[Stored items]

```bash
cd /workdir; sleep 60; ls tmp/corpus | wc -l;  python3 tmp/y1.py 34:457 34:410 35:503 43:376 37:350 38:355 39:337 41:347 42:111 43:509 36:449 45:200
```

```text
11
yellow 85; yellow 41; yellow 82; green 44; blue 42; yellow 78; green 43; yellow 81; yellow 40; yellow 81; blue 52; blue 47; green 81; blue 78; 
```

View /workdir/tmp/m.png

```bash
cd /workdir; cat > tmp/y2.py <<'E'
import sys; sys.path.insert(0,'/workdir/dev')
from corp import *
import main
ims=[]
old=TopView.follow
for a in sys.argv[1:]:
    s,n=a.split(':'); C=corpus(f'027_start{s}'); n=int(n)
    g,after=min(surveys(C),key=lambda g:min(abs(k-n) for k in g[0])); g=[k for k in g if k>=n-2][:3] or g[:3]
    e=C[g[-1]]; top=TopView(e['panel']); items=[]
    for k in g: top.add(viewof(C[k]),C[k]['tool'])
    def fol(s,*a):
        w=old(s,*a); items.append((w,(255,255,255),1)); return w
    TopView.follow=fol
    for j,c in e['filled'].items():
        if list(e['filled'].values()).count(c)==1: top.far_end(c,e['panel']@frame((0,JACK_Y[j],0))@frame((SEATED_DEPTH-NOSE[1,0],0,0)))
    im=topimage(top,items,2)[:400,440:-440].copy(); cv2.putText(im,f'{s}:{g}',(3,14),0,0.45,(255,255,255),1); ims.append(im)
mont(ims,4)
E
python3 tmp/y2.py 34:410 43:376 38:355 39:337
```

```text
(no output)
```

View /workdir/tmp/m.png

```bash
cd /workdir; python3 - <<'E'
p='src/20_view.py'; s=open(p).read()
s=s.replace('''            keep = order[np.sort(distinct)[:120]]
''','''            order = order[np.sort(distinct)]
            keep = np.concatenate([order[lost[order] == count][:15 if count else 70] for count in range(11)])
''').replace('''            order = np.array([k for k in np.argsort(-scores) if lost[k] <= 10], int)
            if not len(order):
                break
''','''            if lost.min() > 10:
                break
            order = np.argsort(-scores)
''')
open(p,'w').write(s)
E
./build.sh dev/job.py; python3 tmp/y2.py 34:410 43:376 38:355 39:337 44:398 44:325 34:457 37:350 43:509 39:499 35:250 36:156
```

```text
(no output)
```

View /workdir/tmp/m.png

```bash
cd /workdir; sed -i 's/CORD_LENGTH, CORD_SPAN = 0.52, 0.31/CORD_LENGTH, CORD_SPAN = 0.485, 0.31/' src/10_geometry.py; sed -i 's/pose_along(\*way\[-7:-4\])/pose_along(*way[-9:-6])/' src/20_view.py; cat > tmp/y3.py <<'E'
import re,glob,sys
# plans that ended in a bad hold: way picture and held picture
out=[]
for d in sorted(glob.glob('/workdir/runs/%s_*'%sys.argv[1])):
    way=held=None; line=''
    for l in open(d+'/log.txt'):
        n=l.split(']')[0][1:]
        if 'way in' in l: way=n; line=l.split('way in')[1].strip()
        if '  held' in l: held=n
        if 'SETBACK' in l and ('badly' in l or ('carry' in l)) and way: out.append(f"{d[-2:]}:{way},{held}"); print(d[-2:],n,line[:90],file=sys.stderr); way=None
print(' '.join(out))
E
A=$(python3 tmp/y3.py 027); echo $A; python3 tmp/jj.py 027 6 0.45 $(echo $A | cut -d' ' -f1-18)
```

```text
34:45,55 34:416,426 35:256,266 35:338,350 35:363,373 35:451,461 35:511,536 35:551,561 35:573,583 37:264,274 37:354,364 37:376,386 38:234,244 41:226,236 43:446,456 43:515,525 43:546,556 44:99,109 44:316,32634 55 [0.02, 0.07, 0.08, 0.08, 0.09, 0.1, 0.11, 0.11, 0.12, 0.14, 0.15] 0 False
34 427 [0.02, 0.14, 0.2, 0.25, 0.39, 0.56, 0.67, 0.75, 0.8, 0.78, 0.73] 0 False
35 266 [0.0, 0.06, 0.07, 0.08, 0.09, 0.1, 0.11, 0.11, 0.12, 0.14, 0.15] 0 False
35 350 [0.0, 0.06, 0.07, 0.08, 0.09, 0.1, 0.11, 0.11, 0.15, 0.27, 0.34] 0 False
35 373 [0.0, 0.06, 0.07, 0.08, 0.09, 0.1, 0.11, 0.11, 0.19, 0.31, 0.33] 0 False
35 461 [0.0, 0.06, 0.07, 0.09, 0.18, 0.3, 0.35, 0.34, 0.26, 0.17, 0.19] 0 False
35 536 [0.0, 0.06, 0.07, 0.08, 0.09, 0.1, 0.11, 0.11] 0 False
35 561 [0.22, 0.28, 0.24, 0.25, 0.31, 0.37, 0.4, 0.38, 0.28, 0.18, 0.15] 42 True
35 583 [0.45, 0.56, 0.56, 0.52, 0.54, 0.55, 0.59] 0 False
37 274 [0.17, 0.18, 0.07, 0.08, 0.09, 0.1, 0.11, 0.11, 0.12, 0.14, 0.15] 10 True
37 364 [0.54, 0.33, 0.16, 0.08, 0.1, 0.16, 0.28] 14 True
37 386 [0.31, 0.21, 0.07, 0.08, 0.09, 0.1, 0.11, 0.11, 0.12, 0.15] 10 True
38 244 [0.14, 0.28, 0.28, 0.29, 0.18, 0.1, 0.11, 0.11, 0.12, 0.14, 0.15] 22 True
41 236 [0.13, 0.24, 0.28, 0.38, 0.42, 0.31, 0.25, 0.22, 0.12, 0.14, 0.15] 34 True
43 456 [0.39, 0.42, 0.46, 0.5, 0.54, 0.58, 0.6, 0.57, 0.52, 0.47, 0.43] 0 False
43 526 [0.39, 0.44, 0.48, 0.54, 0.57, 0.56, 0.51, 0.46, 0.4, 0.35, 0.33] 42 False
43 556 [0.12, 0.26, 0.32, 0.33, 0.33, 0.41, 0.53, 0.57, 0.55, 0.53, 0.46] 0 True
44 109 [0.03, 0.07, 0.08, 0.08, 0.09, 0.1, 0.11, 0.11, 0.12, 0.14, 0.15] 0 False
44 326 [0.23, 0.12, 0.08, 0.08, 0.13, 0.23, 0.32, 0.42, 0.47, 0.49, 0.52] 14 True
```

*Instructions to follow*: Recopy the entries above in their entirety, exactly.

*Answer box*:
```bash
cd /workdir; sleep 60; ls tmp/corpus | wc -l;  python3 tmp/y1.py 34:457 34:410 35:503 43:376 37:350 38:355 39:337 41:347 42:111 43:509 36:449 45:200
```

```text
11
yellow 85; yellow 41; yellow 82; green 44; blue 42; yellow 78; green 43; yellow 81; yellow 40; yellow 81; blue 52; blue 47; green 81; blue 78; 
```

View /workdir/tmp/m.png

```bash
cd /workdir; cat > tmp/y2.py <<'E'
import sys; sys.path.insert(0,'/workdir/dev')
from corp import *
import main
ims=[]
old=TopView.follow
for a in sys.argv[1:]:
    s,n=a.split(':'); C=corpus(f'027_start{s}'); n=int(n)
    g,after=min(surveys(C),key=lambda g:min(abs(k-n) for k in g[0])); g=[k for k in g if k>=n-2][:3] or g[:3]
    e=C[g[-1]]; top=TopView(e['panel']); items=[]
    for k in g: top.add(viewof(C[k]),C[k]['tool'])
    def fol(s,*a):
        w=old(s,*a); items.append((w,(255,255,255),1)); return w
    TopView.follow=fol
    for j,c in e['filled'].items():
        if list(e['filled'].values()).count(c)==1: top.far_end(c,e['panel']@frame((0,JACK_Y[j],0))@frame((SEATED_DEPTH-NOSE[1,0],0,0)))
    im=topimage(top,items,2)[:400,440:-440].copy(); cv2.putText(im,f'{s}:{g}',(3,14),0,0.45,(255,255,255),1); ims.append(im)
mont(ims,4)
E
python3 tmp/y2.py 34:410 43:376 38:355 39:337
```

```text
(no output)
```

View /workdir/tmp/m.png

```bash
cd /workdir; python3 - <<'E'
p='src/20_view.py'; s=open(p).read()
s=s.replace('''            keep = order[np.sort(distinct)[:120]]
''','''            order = order[np.sort(distinct)]
            keep = np.concatenate([order[lost[order] == count][:15 if count else 70] for count in range(11)])
''').replace('''            order = np.array([k for k in np.argsort(-scores) if lost[k] <= 10], int)
            if not len(order):
                break
''','''            if lost.min() > 10:
                break
            order = np.argsort(-scores)
''')
open(p,'w').write(s)
E
./build.sh dev/job.py; python3 tmp/y2.py 34:410 43:376 38:355 39:337 44:398 44:325 34:457 37:350 43:509 39:499 35:250 36:156
```

```text
(no output)
```

View /workdir/tmp/m.png

```bash
cd /workdir; sed -i 's/CORD_LENGTH, CORD_SPAN = 0.52, 0.31/CORD_LENGTH, CORD_SPAN = 0.485, 0.31/' src/10_geometry.py; sed -i 's/pose_along(\*way\[-7:-4\])/pose_along(*way[-9:-6])/' src/20_view.py; cat > tmp/y3.py <<'E'
import re,glob,sys
# plans that ended in a bad hold: way picture and held picture
out=[]
for d in sorted(glob.glob('/workdir/runs/%s_*'%sys.argv[1])):
    way=held=None; line=''
    for l in open(d+'/log.txt'):
        n=l.split(']')[0][1:]
        if 'way in' in l: way=n; line=l.split('way in')[1].strip()
        if '  held' in l: held=n
        if 'SETBACK' in l and ('badly' in l or ('carry' in l)) and way: out.append(f"{d[-2:]}:{way},{held}"); print(d[-2:],n,line[:90],file=sys.stderr); way=None
print(' '.join(out))
E
A=$(python3 tmp/y3.py 027); echo $A; python3 tmp/jj.py 027 6 0.45 $(echo $A | cut -d' ' -f1-18)
```

```text
34:45,55 34:416,426 35:256,266 35:338,350 35:363,373 35:451,461 35:511,536 35:551,561 35:573,583 37:264,274 37:354,364 37:376,386 38:234,244 41:226,236 43:446,456 43:515,525 43:546,556 44:99,109 44:316,32634 55 [0.02, 0.07, 0.08, 0.08, 0.09, 0.1, 0.11, 0.11, 0.12, 0.14, 0.15] 0 False
34 427 [0.02, 0.14, 0.2, 0.25, 0.39, 0.56, 0.67, 0.75, 0.8, 0.78, 0.73] 0 False
35 266 [0.0, 0.06, 0.07, 0.08, 0.09, 0.1, 0.11, 0.11, 0.12, 0.14, 0.15] 0 False
35 350 [0.0, 0.06, 0.07, 0.08, 0.09, 0.1, 0.11, 0.11, 0.15, 0.27, 0.34] 0 False
35 373 [0.0, 0.06, 0.07, 0.08, 0.09, 0.1, 0.11, 0.11, 0.19, 0.31, 0.33] 0 False
35 461 [0.0, 0.06, 0.07, 0.09, 0.18, 0.3, 0.35, 0.34, 0.26, 0.17, 0.19] 0 False
35 536 [0.0, 0.06, 0.07, 0.08, 0.09, 0.1, 0.11, 0.11] 0 False
35 561 [0.22, 0.28, 0.24, 0.25, 0.31, 0.37, 0.4, 0.38, 0.28, 0.18, 0.15] 42 True
35 583 [0.45, 0.56, 0.56, 0.52, 0.54, 0.55, 0.59] 0 False
37 274 [0.17, 0.18, 0.07, 0.08, 0.09, 0.1, 0.11, 0.11, 0.12, 0.14, 0.15] 10 True
37 364 [0.54, 0.33, 0.16, 0.08, 0.1, 0.16, 0.28] 14 True
37 386 [0.31, 0.21, 0.07, 0.08, 0.09, 0.1, 0.11, 0.11, 0.12, 0.15] 10 True
38 244 [0.14, 0.28, 0.28, 0.29, 0.18, 0.1, 0.11, 0.11, 0.12, 0.14, 0.15] 22 True
41 236 [0.13, 0.24, 0.28, 0.38, 0.42, 0.31, 0.25, 0.22, 0.12, 0.14, 0.15] 34 True
43 456 [0.39, 0.42, 0.46, 0.5, 0.54, 0.58, 0.6, 0.57, 0.52, 0.47, 0.43] 0 False
43 526 [0.39, 0.44, 0.48, 0.54, 0.57, 0.56, 0.51, 0.46, 0.4, 0.35, 0.33] 42 False
43 556 [0.12, 0.26, 0.32, 0.33, 0.33, 0.41, 0.53, 0.57, 0.55, 0.53, 0.46] 0 True
44 109 [0.03, 0.07, 0.08, 0.08, 0.09, 0.1, 0.11, 0.11, 0.12, 0.14, 0.15] 0 False
44 326 [0.23, 0.12, 0.08, 0.08, 0.13, 0.23, 0.32, 0.42, 0.47, 0.49, 0.52] 14 True
```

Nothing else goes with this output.